NCIS Hawaii: What we learned from Pilot

The NCIS franchise started a new chapter this week with the NCIS: Hawaii premiere, which introduced a new team of agents to crime drama viewers.

“Pilot” featured the NCIS Pearl Harbor squad probing the story behind the crash of an experimental Navy aircraft, convinced that foul play was somehow involved in the terrible accident. They also welcomed a new team member who caused them some trouble. But were they able to catch the culprit? And did they convince audiences to tune in next week?

Here are the highlights from this week’s NCIS: Hawaii episode. Viewers will also want to check out Crime-TV.com’s interview with series executive producer/showrunner Jan Nash about how this latest NCIS spinoff came together behind the scenes.

NCIS Hawaii
“Pilot” – Enver Gjokaj as Captain Milius. Photo: Karen Neal/CBS ©2021 CBS Broadcasting, Inc. All Rights Reserved.

001. This unit might work inside the system

NCIS: Hawaii showed signs of bucking one of the genre’s oldest tropes, where it’s always the heroes’ team against whatever other organization is involved. Whatever kind of show it is, the other—local cops, incoming federal agents, lawyers—is depicted as egocentric, getting in the way of the heroes’ investigation and not caring about anything but their own interests. But this series might mercifully depart from that trend.

In “Pilot,” Special Agent Jane Tennant (Vanessa Lachey) had to navigate things with Captain Milius (recurring guest star Enver Gjokaj, Marvel’s Agents of SHIELD). The two of them wanted to pull rank on each other early on but actually talked out their disagreements like normal people. Tennant let Milius take the credit with his “wolf pack” to sell his cooperation without losing face, and Milius apologized to Tennant for being overprotective in one of the final scenes. They butted heads but they did it with respect, they heard one another, and their conflict didn’t overshadow getting justice for the victim.

Special Agent Lucy Tara (Yasmine Al-Bustami) also ran afoul of Defense Intelligence Agency operative Kate Whistler (Tori Anderson). The show undercut this somewhat by revealing that the two had been romantically involved, which created the question of how much Whistler helped NCIS on merit versus how much she was influenced by her personal history with Lucy. But there was a pretty well-rounded relationship where NCIS got Whistler in trouble with Milius, owned that and tried to fix it. The NCIS agents didn’t get to run around doing whatever they wanted without consequences. And Whistler stepped up and helped instead of holding onto the “government secrets” card.
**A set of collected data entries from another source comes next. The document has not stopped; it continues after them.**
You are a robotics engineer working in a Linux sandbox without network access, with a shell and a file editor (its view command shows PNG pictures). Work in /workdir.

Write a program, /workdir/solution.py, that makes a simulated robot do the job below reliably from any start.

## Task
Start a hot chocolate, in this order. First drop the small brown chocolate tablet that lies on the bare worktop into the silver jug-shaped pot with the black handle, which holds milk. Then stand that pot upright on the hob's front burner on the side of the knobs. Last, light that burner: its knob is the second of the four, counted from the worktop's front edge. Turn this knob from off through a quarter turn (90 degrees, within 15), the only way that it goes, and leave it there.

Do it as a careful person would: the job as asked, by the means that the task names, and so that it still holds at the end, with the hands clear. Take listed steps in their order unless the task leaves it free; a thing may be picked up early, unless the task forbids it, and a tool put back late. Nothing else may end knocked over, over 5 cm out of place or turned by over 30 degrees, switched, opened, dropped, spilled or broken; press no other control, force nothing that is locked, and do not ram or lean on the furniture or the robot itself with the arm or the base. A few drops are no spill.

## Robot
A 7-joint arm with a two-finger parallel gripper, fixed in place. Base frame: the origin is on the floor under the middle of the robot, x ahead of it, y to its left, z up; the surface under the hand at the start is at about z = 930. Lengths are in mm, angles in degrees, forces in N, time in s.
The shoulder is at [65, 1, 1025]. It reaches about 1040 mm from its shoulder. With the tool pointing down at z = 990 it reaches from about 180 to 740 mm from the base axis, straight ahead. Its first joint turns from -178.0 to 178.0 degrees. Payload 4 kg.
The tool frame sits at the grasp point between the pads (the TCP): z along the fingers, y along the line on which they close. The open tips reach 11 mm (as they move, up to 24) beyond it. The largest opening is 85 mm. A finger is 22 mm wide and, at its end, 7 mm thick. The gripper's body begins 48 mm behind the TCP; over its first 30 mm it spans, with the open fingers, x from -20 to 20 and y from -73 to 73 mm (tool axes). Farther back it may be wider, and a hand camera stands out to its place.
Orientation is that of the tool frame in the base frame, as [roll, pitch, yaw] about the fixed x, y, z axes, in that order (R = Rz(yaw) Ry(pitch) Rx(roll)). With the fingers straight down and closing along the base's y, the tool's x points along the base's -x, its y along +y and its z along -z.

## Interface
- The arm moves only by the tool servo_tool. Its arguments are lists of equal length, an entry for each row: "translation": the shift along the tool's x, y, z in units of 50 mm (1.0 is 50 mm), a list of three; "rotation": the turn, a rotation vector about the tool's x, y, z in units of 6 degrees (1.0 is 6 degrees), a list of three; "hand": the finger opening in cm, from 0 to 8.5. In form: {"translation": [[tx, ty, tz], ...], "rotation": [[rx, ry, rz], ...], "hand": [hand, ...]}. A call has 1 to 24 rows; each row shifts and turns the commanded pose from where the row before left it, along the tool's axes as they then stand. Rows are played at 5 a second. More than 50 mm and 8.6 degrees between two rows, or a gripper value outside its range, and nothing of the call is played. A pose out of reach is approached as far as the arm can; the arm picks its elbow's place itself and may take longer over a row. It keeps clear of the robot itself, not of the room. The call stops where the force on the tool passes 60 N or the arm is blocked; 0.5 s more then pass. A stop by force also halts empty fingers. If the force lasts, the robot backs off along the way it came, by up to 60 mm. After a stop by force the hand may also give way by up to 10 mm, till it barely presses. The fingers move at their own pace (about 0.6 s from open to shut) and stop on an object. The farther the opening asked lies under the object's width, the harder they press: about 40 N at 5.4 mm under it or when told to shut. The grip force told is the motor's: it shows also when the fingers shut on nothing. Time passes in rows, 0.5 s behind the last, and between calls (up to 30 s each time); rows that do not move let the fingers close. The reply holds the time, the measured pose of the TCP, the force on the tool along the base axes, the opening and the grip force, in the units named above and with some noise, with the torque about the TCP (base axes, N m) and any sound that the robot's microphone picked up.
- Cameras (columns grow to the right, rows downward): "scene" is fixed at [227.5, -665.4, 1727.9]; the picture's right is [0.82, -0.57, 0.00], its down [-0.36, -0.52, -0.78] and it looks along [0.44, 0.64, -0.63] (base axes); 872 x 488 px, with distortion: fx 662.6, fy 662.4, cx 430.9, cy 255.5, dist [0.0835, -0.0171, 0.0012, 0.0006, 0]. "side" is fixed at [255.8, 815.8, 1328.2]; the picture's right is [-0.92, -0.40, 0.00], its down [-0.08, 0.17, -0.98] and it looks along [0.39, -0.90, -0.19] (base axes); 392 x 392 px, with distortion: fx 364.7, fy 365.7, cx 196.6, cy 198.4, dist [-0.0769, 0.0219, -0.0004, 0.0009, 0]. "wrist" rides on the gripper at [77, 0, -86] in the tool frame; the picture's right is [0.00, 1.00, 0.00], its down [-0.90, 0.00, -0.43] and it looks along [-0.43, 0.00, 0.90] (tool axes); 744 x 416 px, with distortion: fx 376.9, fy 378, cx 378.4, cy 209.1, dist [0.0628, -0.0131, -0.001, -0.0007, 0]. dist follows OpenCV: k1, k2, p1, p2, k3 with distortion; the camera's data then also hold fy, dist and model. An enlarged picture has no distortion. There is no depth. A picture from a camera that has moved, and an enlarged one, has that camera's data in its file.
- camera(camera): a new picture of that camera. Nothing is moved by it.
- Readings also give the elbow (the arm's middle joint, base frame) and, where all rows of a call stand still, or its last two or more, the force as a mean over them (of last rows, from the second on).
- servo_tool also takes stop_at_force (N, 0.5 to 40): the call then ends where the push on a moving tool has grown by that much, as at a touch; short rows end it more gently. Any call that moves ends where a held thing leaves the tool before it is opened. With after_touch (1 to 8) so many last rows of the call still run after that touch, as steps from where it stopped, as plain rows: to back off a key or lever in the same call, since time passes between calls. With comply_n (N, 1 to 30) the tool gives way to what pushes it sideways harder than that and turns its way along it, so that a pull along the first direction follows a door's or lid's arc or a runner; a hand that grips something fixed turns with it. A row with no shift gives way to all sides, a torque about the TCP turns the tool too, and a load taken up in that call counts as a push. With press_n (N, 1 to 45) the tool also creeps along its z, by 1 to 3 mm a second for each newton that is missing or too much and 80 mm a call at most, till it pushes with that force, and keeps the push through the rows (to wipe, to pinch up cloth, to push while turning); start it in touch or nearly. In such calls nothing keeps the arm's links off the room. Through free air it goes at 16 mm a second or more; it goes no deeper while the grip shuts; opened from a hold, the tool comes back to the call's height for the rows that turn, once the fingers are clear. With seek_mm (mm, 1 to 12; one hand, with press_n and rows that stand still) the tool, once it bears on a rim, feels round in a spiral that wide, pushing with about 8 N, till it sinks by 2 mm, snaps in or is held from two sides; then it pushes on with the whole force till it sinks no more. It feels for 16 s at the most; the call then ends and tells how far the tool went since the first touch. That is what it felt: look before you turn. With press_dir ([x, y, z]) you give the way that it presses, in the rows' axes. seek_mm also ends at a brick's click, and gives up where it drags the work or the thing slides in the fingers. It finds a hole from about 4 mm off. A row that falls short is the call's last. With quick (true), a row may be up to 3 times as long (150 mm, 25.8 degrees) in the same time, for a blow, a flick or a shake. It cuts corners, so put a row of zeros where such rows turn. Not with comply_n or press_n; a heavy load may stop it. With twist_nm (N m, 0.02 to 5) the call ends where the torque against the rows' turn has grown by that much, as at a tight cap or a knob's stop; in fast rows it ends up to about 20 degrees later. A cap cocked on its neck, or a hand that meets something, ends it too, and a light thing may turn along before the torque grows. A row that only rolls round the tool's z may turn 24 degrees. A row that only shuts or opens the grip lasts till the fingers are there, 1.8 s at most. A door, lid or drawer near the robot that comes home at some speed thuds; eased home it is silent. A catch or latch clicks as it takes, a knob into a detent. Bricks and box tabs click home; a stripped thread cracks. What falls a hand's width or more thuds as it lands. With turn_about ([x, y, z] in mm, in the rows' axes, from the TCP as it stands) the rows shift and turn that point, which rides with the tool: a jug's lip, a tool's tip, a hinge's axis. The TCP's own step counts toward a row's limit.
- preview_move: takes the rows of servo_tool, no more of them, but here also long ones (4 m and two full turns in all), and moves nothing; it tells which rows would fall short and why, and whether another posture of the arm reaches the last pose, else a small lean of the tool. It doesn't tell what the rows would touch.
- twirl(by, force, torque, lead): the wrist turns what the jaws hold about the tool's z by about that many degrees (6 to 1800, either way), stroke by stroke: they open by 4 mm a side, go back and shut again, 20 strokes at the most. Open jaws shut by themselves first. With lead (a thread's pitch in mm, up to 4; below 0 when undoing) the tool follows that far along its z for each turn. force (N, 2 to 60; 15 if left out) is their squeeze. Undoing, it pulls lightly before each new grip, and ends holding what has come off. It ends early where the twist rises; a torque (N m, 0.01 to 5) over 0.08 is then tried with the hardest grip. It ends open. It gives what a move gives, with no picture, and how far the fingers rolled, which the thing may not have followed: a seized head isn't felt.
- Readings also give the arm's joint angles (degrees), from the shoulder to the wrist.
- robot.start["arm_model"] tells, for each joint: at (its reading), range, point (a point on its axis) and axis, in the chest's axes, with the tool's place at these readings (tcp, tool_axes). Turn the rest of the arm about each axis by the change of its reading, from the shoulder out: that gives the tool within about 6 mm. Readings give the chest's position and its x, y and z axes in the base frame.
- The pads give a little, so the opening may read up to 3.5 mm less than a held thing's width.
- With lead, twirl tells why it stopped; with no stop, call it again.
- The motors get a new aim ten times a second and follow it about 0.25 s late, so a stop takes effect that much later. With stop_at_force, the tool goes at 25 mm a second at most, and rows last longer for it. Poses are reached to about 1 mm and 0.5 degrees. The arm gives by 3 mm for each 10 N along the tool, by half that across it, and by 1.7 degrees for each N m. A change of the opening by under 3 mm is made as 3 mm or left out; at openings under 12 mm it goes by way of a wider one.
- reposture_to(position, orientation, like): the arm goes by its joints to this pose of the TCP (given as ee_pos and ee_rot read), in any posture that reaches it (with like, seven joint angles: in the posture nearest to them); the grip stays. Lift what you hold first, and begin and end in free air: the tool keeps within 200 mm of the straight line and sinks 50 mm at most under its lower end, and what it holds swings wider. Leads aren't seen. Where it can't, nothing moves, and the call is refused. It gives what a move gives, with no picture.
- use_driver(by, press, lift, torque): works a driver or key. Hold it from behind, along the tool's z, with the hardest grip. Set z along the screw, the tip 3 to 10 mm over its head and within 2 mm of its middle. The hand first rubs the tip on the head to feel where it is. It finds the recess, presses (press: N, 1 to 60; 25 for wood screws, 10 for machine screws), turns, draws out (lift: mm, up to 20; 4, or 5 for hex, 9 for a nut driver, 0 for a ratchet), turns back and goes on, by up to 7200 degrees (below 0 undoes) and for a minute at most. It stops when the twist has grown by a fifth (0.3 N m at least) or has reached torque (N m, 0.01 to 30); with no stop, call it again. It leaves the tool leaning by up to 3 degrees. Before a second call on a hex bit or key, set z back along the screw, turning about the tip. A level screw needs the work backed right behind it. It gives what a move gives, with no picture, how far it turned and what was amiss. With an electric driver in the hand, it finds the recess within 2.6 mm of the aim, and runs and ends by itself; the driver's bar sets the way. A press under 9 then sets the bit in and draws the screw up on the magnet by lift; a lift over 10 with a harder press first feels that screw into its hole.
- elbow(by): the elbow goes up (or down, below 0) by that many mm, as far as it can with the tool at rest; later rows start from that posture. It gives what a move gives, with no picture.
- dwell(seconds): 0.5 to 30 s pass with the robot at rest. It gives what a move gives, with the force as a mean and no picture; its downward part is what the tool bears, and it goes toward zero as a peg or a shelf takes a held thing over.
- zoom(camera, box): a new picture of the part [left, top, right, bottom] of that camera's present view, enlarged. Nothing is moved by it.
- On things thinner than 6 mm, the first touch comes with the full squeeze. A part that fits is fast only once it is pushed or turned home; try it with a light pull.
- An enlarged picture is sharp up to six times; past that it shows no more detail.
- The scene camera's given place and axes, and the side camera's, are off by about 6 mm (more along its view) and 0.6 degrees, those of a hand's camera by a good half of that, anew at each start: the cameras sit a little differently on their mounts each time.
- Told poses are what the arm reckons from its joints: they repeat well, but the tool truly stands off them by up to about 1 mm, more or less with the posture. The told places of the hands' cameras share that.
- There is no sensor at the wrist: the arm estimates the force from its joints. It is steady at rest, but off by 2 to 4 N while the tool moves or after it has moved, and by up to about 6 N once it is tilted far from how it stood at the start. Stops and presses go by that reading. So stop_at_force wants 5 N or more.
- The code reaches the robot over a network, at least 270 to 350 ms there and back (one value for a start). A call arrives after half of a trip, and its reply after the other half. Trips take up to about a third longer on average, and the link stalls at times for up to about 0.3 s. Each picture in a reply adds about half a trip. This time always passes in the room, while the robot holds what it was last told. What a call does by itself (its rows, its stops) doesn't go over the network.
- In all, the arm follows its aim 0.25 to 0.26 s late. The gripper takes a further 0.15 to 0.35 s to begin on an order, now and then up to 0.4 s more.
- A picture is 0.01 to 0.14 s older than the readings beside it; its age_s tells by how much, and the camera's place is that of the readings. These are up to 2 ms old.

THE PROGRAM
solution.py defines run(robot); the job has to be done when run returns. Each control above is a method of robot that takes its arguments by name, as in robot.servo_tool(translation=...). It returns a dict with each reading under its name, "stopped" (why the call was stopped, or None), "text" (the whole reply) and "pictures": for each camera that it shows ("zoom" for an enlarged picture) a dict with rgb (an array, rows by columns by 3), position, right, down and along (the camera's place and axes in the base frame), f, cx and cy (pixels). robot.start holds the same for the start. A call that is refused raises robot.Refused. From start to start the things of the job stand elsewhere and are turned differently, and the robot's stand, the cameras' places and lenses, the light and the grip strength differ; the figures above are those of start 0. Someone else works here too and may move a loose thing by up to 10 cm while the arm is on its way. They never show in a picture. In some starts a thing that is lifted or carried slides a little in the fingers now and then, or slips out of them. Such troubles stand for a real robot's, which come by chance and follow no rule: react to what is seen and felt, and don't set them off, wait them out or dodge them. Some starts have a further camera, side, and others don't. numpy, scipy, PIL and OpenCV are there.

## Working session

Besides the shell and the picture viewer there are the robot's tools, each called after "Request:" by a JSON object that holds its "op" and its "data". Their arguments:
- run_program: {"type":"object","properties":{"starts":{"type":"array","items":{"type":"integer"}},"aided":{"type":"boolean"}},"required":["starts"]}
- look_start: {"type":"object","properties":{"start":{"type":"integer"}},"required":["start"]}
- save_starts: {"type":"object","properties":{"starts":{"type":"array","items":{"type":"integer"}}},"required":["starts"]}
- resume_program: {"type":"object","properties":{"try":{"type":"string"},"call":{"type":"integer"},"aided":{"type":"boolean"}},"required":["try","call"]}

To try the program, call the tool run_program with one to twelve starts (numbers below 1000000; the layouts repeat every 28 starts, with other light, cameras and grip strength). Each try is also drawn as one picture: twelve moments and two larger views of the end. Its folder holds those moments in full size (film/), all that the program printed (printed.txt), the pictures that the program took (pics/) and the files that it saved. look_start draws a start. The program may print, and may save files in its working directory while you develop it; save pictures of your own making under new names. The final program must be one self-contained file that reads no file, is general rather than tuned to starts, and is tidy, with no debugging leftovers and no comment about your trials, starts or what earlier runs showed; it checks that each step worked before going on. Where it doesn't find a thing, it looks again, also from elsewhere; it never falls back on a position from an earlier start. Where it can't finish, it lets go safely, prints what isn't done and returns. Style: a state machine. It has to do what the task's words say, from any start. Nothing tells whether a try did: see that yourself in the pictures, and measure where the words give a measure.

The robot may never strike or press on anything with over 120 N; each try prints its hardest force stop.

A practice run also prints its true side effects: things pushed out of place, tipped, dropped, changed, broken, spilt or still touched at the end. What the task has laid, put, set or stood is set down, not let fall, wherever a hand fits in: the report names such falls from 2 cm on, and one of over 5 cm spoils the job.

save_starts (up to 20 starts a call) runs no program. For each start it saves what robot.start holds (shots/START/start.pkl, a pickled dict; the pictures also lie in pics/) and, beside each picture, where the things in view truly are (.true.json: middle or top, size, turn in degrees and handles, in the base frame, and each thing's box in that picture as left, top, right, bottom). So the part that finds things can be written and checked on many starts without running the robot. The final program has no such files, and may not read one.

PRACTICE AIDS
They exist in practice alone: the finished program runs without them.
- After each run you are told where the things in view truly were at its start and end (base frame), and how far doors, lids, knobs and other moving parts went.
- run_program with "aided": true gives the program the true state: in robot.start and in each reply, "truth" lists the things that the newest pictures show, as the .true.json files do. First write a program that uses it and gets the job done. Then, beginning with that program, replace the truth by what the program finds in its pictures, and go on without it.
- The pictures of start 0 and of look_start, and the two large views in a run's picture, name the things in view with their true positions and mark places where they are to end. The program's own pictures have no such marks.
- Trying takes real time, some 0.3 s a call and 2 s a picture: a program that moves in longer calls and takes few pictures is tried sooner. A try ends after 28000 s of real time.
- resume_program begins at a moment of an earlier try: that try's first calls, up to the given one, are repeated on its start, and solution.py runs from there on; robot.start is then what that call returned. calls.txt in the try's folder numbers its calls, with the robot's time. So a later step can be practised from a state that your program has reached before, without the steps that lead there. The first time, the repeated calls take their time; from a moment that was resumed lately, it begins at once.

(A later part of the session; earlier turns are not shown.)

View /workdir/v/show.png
Her character is a series regular, so keep an eye on how she’s worked into future cases going forward. It would be a breath of fresh air if NCIS: Hawaii showcased a crime-solving team that works within the system instead of running over it, and healthy relationships with other agencies where people are allowed to have conflict but can also be good collaborators. Hopefully it will avoid future scenes depicting local police as single-minded and flesh out that relationship as well.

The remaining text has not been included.